In fondo faceva comodo anche a me cavalcare l’onda di piena ed approfittare dell’esuberanza economica, in fondo sarei stato una voce stonata in un coro che cantava all’unisono ed a quale pro, visto che ero convinto di non poter cambiare nulla.
Ora la crisi economica ha messo in evidenza e secondo me non in modo chiaro, la reale tenuta di questo modello, che poi non è neppure modello, ma semplice insieme di circostanze.

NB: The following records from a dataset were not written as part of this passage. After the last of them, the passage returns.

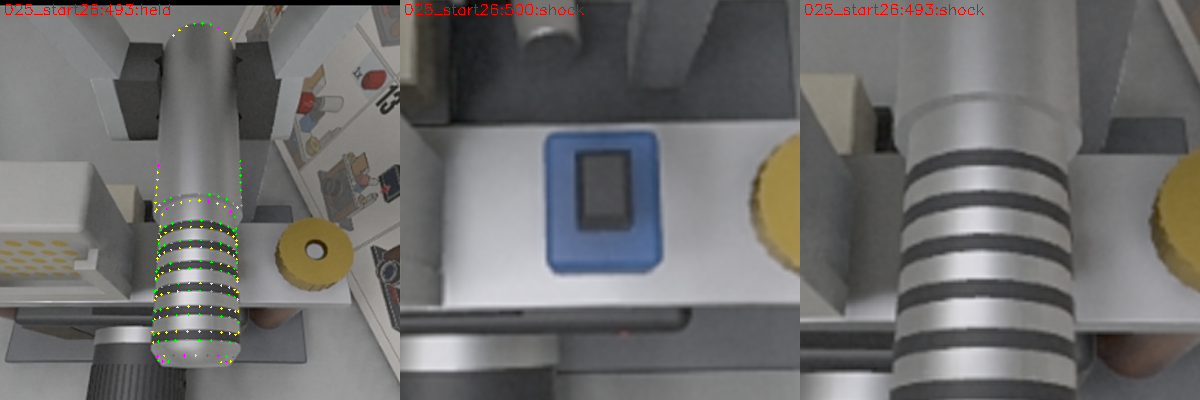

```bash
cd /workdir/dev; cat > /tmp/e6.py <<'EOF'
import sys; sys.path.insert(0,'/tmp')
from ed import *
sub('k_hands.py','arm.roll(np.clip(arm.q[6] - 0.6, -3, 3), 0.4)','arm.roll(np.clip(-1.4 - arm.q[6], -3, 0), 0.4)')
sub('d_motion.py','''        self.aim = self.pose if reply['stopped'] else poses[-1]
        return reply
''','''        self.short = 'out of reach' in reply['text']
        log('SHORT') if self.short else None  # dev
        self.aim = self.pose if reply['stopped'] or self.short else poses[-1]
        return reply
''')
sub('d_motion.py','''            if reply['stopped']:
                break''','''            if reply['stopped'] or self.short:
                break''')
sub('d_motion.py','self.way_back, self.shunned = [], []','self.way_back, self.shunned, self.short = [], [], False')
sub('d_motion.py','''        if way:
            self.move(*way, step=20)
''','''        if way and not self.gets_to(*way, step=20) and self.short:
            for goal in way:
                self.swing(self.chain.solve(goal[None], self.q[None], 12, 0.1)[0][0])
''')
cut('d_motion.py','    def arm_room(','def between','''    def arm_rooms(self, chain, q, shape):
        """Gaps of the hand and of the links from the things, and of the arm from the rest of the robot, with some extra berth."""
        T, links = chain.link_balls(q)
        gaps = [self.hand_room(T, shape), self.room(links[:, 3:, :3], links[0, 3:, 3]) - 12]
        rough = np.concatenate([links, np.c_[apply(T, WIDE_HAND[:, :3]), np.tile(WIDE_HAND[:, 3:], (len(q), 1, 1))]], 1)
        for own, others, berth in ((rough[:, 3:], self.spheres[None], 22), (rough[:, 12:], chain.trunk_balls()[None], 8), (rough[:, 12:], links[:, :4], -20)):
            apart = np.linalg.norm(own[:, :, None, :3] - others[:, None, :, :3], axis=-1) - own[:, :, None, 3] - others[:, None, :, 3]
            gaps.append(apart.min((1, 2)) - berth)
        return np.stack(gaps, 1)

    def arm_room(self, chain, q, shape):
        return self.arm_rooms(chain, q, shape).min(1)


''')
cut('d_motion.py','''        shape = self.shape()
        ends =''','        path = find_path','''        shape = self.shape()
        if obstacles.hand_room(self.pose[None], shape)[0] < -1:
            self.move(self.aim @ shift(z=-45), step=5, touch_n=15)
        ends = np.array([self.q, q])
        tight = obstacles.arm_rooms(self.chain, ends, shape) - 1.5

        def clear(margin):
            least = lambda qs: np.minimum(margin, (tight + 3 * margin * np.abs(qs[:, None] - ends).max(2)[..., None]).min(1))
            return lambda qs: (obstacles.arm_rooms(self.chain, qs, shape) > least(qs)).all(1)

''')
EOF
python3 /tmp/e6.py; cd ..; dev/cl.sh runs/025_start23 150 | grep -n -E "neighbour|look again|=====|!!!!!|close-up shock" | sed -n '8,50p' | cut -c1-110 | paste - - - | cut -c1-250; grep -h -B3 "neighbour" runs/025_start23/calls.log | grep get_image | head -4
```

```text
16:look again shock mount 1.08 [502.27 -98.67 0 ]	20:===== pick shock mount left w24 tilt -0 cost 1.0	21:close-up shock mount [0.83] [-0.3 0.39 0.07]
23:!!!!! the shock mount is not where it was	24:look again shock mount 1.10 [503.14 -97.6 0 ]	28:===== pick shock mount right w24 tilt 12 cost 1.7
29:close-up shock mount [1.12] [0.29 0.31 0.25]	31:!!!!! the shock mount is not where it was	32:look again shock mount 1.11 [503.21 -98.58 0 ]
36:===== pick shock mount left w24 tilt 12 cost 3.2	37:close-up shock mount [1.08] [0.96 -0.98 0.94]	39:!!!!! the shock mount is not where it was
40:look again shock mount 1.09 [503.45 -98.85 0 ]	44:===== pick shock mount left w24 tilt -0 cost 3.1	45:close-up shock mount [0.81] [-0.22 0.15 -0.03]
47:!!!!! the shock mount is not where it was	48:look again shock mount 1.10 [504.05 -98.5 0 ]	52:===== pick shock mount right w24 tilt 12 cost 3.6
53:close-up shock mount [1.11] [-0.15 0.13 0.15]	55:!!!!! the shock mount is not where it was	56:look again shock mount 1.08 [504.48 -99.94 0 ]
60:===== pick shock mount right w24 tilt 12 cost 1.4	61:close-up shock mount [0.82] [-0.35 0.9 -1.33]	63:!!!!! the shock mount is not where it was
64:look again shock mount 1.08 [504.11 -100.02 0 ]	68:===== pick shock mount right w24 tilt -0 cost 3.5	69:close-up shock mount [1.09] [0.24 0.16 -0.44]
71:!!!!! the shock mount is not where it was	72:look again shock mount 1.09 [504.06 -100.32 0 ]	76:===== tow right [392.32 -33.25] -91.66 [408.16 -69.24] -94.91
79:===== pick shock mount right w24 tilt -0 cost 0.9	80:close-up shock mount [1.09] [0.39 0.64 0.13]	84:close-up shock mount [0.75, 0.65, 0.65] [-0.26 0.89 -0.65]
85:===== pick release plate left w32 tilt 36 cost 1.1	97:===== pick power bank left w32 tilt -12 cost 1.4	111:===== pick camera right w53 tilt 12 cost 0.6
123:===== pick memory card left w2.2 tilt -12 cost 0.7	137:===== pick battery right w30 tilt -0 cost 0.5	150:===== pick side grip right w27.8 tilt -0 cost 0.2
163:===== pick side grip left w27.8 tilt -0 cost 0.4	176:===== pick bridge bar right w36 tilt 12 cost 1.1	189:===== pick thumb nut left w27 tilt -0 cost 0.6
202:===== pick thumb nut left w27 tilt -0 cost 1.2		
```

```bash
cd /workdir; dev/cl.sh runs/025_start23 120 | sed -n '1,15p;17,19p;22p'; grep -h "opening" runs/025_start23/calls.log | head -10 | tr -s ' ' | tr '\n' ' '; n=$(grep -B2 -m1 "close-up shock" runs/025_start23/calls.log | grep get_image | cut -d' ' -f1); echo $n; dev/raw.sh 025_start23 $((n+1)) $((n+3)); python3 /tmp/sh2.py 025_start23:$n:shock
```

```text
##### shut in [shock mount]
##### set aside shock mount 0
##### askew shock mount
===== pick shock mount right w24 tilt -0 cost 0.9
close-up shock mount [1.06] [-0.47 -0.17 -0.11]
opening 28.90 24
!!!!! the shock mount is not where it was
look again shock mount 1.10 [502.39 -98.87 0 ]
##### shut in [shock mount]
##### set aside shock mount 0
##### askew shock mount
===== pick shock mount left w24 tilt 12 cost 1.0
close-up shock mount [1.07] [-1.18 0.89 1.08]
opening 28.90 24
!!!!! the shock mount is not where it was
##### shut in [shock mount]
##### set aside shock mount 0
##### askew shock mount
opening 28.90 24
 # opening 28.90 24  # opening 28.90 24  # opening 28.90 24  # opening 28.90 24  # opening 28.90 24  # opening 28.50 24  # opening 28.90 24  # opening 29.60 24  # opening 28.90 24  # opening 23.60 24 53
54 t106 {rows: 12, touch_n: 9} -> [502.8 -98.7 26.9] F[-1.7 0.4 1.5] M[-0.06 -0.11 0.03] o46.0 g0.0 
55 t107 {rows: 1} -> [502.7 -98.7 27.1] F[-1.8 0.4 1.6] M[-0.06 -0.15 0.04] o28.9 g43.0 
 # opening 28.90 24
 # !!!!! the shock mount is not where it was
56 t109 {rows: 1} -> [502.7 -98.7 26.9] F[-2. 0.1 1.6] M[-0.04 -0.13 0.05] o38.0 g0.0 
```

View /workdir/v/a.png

In quale “modello” di gestione industriale si prevede che chi “comanda” e decide le sorti dell’azienda, non conosca gli strumenti gestionali di base come ad esempio il bilancio? La stragrande maggioranza di tutti i clienti che ho incontrato in 30 anni di lavoro non lo conosceva, neppure in modo sommario.
In quale realtà industriale si possono calcolare i costi e fare la contabilità industriale, senza rilevare i tempi di produzione?
Che senso ha parlare di attività commerciale se questa è intesa come massima espressione, come un ufficio che immette nel gestionale gli ordini dei clienti?
Ammettendo che ciò che ho espresso pocanzi sia vero, si può parlare di gestione aziendale?
Conoscono il nord est ed i suoi operatori ai quali riconosco doti di inventiva, capacità operativa, creatività pratica, che forse non hanno uguali, ma so anche che a 40 ore alla settimana e pagando tutte le tasse, l’80 % di queste aziende chiuderebbe in perdita, quindi mi e Vi ridomando dov’è il fenomeno? in che cosa consiste il modello?
Solo una generazione di grandi lavoratori che sono passati dal regime che governava l’attività agricola, cioè niente soste neppure alla domenica, direttamente alla propria fabbrica, ha pututo generare questo exploit, ma il futuro con quali risorse culturali, ed economiche si affronterà?
Se l’italia ha un debito formativo, il nord Est da questo punto di vista è alla bancarotta e non è detto che sia sufficiente lavorare tanto, anche perchè lavorare tanto e studiare tanto, non sono propriamente la stessa cosa.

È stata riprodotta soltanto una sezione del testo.